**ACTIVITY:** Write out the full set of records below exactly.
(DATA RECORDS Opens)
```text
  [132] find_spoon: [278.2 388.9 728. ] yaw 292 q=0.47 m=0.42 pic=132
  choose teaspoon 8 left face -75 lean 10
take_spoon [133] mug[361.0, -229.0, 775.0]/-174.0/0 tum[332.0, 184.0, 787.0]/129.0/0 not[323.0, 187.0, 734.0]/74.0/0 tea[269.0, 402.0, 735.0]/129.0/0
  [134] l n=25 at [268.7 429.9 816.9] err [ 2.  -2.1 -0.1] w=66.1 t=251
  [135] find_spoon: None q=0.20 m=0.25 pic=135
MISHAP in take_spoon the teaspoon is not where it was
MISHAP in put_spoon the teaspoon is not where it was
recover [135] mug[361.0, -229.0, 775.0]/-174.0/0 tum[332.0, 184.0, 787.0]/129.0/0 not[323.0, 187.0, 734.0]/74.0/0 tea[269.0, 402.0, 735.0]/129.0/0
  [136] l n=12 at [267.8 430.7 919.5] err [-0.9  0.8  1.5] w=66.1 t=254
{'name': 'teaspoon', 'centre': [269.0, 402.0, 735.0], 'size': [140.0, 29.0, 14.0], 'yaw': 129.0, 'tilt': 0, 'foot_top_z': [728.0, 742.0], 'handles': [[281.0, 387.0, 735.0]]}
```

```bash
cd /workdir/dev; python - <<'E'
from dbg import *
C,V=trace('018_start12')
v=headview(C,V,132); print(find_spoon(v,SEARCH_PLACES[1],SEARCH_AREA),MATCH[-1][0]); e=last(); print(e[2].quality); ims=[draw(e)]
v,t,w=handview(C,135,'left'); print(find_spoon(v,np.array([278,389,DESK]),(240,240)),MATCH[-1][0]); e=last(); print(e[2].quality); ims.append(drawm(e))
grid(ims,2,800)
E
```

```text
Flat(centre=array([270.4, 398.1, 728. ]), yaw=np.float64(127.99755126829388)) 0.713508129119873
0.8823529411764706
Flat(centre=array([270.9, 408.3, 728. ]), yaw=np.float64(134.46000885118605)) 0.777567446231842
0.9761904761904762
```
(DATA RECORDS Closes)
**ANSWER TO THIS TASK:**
```text
  [132] find_spoon: [278.2 388.9 728. ] yaw 292 q=0.47 m=0.42 pic=132
  choose teaspoon 8 left face -75 lean 10
take_spoon [133] mug[361.0, -229.0, 775.0]/-174.0/0 tum[332.0, 184.0, 787.0]/129.0/0 not[323.0, 187.0, 734.0]/74.0/0 tea[269.0, 402.0, 735.0]/129.0/0
  [134] l n=25 at [268.7 429.9 816.9] err [ 2.  -2.1 -0.1] w=66.1 t=251
  [135] find_spoon: None q=0.20 m=0.25 pic=135
MISHAP in take_spoon the teaspoon is not where it was
MISHAP in put_spoon the teaspoon is not where it was
recover [135] mug[361.0, -229.0, 775.0]/-174.0/0 tum[332.0, 184.0, 787.0]/129.0/0 not[323.0, 187.0, 734.0]/74.0/0 tea[269.0, 402.0, 735.0]/129.0/0
  [136] l n=12 at [267.8 430.7 919.5] err [-0.9  0.8  1.5] w=66.1 t=254
{'name': 'teaspoon', 'centre': [269.0, 402.0, 735.0], 'size': [140.0, 29.0, 14.0], 'yaw': 129.0, 'tilt': 0, 'foot_top_z': [728.0, 742.0], 'handles': [[281.0, 387.0, 735.0]]}
```

```bash
cd /workdir/dev; python - <<'E'
from dbg import *
C,V=trace('018_start12')
v=headview(C,V,132); print(find_spoon(v,SEARCH_PLACES[1],SEARCH_AREA),MATCH[-1][0]); e=last(); print(e[2].quality); ims=[draw(e)]
v,t,w=handview(C,135,'left'); print(find_spoon(v,np.array([278,389,DESK]),(240,240)),MATCH[-1][0]); e=last(); print(e[2].quality); ims.append(drawm(e))
grid(ims,2,800)
E
```

```text
Flat(centre=array([270.4, 398.1, 728. ]), yaw=np.float64(127.99755126829388)) 0.713508129119873
0.8823529411764706
Flat(centre=array([270.9, 408.3, 728. ]), yaw=np.float64(134.46000885118605)) 0.777567446231842
0.9761904761904762
```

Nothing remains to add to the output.